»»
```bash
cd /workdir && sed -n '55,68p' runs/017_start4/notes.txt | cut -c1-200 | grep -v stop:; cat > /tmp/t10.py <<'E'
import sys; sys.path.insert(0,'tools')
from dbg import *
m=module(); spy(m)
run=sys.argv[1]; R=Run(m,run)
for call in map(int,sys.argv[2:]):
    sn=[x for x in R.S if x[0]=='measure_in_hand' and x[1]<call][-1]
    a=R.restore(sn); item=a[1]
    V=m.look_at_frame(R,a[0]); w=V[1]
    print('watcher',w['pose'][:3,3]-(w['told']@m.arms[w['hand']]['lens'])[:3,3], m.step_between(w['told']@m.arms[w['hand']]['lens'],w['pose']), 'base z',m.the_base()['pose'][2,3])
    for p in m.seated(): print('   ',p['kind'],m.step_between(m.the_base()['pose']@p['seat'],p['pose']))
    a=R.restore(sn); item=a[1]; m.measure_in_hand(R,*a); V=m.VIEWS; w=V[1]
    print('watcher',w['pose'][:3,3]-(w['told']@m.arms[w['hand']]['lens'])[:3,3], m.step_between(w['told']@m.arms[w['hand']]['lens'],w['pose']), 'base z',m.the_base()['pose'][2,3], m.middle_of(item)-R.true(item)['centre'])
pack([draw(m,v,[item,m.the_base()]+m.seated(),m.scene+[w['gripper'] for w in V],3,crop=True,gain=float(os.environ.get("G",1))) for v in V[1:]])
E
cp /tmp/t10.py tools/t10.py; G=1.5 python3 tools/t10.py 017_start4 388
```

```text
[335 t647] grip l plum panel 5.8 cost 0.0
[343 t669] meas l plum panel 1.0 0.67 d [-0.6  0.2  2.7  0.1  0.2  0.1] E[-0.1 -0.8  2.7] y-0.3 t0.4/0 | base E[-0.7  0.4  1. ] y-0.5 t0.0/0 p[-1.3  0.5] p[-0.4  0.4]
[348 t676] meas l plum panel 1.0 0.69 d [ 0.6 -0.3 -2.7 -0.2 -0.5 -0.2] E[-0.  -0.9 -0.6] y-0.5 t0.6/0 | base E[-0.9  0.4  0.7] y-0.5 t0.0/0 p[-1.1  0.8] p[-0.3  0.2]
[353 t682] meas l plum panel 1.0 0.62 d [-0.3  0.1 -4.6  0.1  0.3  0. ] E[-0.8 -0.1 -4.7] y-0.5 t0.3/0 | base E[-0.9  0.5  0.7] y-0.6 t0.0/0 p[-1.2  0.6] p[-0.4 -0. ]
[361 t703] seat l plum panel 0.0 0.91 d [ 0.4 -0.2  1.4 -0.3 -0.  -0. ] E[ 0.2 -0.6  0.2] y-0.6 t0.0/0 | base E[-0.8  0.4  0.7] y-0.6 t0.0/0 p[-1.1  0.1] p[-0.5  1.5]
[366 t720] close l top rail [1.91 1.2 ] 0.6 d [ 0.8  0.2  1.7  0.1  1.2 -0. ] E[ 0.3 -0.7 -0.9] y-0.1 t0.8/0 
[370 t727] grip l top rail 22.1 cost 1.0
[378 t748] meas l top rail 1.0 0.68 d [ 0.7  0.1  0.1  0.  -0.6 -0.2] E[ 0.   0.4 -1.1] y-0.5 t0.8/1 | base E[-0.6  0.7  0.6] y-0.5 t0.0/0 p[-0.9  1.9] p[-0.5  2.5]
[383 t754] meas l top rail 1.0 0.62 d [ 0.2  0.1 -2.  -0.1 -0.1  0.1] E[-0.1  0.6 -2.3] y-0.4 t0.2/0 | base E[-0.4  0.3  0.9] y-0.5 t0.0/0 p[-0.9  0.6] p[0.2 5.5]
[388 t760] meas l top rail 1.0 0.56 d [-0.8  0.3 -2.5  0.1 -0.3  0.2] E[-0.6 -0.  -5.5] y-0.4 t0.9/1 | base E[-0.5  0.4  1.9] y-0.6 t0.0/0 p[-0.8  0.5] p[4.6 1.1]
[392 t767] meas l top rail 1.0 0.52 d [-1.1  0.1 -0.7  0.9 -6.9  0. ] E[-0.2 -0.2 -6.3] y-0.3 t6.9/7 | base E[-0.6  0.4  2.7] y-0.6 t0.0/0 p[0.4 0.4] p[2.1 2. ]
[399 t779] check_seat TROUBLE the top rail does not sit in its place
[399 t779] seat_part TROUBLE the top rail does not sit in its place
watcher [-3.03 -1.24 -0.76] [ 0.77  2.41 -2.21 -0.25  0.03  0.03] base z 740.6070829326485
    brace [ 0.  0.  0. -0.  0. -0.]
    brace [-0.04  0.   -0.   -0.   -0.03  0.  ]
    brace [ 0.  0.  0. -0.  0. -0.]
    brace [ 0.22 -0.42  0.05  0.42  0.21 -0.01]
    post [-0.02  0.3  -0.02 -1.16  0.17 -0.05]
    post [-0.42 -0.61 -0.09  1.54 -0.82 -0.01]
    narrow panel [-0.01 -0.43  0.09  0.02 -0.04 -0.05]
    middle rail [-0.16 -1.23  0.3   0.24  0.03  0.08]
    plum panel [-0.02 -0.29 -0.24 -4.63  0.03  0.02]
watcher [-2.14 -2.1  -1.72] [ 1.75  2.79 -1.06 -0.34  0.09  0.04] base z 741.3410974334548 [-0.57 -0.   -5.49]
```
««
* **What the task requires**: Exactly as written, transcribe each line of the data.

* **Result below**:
```bash
cd /workdir && sed -n '55,68p' runs/017_start4/notes.txt | cut -c1-200 | grep -v stop:; cat > /tmp/t10.py <<'E'
import sys; sys.path.insert(0,'tools')
from dbg import *
m=module(); spy(m)
run=sys.argv[1]; R=Run(m,run)
for call in map(int,sys.argv[2:]):
    sn=[x for x in R.S if x[0]=='measure_in_hand' and x[1]<call][-1]
    a=R.restore(sn); item=a[1]
    V=m.look_at_frame(R,a[0]); w=V[1]
    print('watcher',w['pose'][:3,3]-(w['told']@m.arms[w['hand']]['lens'])[:3,3], m.step_between(w['told']@m.arms[w['hand']]['lens'],w['pose']), 'base z',m.the_base()['pose'][2,3])
    for p in m.seated(): print('   ',p['kind'],m.step_between(m.the_base()['pose']@p['seat'],p['pose']))
    a=R.restore(sn); item=a[1]; m.measure_in_hand(R,*a); V=m.VIEWS; w=V[1]
    print('watcher',w['pose'][:3,3]-(w['told']@m.arms[w['hand']]['lens'])[:3,3], m.step_between(w['told']@m.arms[w['hand']]['lens'],w['pose']), 'base z',m.the_base()['pose'][2,3], m.middle_of(item)-R.true(item)['centre'])
pack([draw(m,v,[item,m.the_base()]+m.seated(),m.scene+[w['gripper'] for w in V],3,crop=True,gain=float(os.environ.get("G",1))) for v in V[1:]])
E
cp /tmp/t10.py tools/t10.py; G=1.5 python3 tools/t10.py 017_start4 388
```

```text
[335 t647] grip l plum panel 5.8 cost 0.0
[343 t669] meas l plum panel 1.0 0.67 d [-0.6  0.2  2.7  0.1  0.2  0.1] E[-0.1 -0.8  2.7] y-0.3 t0.4/0 | base E[-0.7  0.4  1. ] y-0.5 t0.0/0 p[-1.3  0.5] p[-0.4  0.4]
[348 t676] meas l plum panel 1.0 0.69 d [ 0.6 -0.3 -2.7 -0.2 -0.5 -0.2] E[-0.  -0.9 -0.6] y-0.5 t0.6/0 | base E[-0.9  0.4  0.7] y-0.5 t0.0/0 p[-1.1  0.8] p[-0.3  0.2]
[353 t682] meas l plum panel 1.0 0.62 d [-0.3  0.1 -4.6  0.1  0.3  0. ] E[-0.8 -0.1 -4.7] y-0.5 t0.3/0 | base E[-0.9  0.5  0.7] y-0.6 t0.0/0 p[-1.2  0.6] p[-0.4 -0. ]
[361 t703] seat l plum panel 0.0 0.91 d [ 0.4 -0.2  1.4 -0.3 -0.  -0. ] E[ 0.2 -0.6  0.2] y-0.6 t0.0/0 | base E[-0.8  0.4  0.7] y-0.6 t0.0/0 p[-1.1  0.1] p[-0.5  1.5]
[366 t720] close l top rail [1.91 1.2 ] 0.6 d [ 0.8  0.2  1.7  0.1  1.2 -0. ] E[ 0.3 -0.7 -0.9] y-0.1 t0.8/0 
[370 t727] grip l top rail 22.1 cost 1.0
[378 t748] meas l top rail 1.0 0.68 d [ 0.7  0.1  0.1  0.  -0.6 -0.2] E[ 0.   0.4 -1.1] y-0.5 t0.8/1 | base E[-0.6  0.7  0.6] y-0.5 t0.0/0 p[-0.9  1.9] p[-0.5  2.5]
[383 t754] meas l top rail 1.0 0.62 d [ 0.2  0.1 -2.  -0.1 -0.1  0.1] E[-0.1  0.6 -2.3] y-0.4 t0.2/0 | base E[-0.4  0.3  0.9] y-0.5 t0.0/0 p[-0.9  0.6] p[0.2 5.5]
[388 t760] meas l top rail 1.0 0.56 d [-0.8  0.3 -2.5  0.1 -0.3  0.2] E[-0.6 -0.  -5.5] y-0.4 t0.9/1 | base E[-0.5  0.4  1.9] y-0.6 t0.0/0 p[-0.8  0.5] p[4.6 1.1]
[392 t767] meas l top rail 1.0 0.52 d [-1.1  0.1 -0.7  0.9 -6.9  0. ] E[-0.2 -0.2 -6.3] y-0.3 t6.9/7 | base E[-0.6  0.4  2.7] y-0.6 t0.0/0 p[0.4 0.4] p[2.1 2. ]
[399 t779] check_seat TROUBLE the top rail does not sit in its place
[399 t779] seat_part TROUBLE the top rail does not sit in its place
watcher [-3.03 -1.24 -0.76] [ 0.77  2.41 -2.21 -0.25  0.03  0.03] base z 740.6070829326485
    brace [ 0.  0.  0. -0.  0. -0.]
    brace [-0.04  0.   -0.   -0.   -0.03  0.  ]
    brace [ 0.  0.  0. -0.  0. -0.]
    brace [ 0.22 -0.42  0.05  0.42  0.21 -0.01]
    post [-0.02  0.3  -0.02 -1.16  0.17 -0.05]
    post [-0.42 -0.61 -0.09  1.54 -0.82 -0.01]
    narrow panel [-0.01 -0.43  0.09  0.02 -0.04 -0.05]
    middle rail [-0.16 -1.23  0.3   0.24  0.03  0.08]
    plum panel [-0.02 -0.29 -0.24 -4.63  0.03  0.02]
watcher [-2.14 -2.1  -1.72] [ 1.75  2.79 -1.06 -0.34  0.09  0.04] base z 741.3410974334548 [-0.57 -0.   -5.49]
```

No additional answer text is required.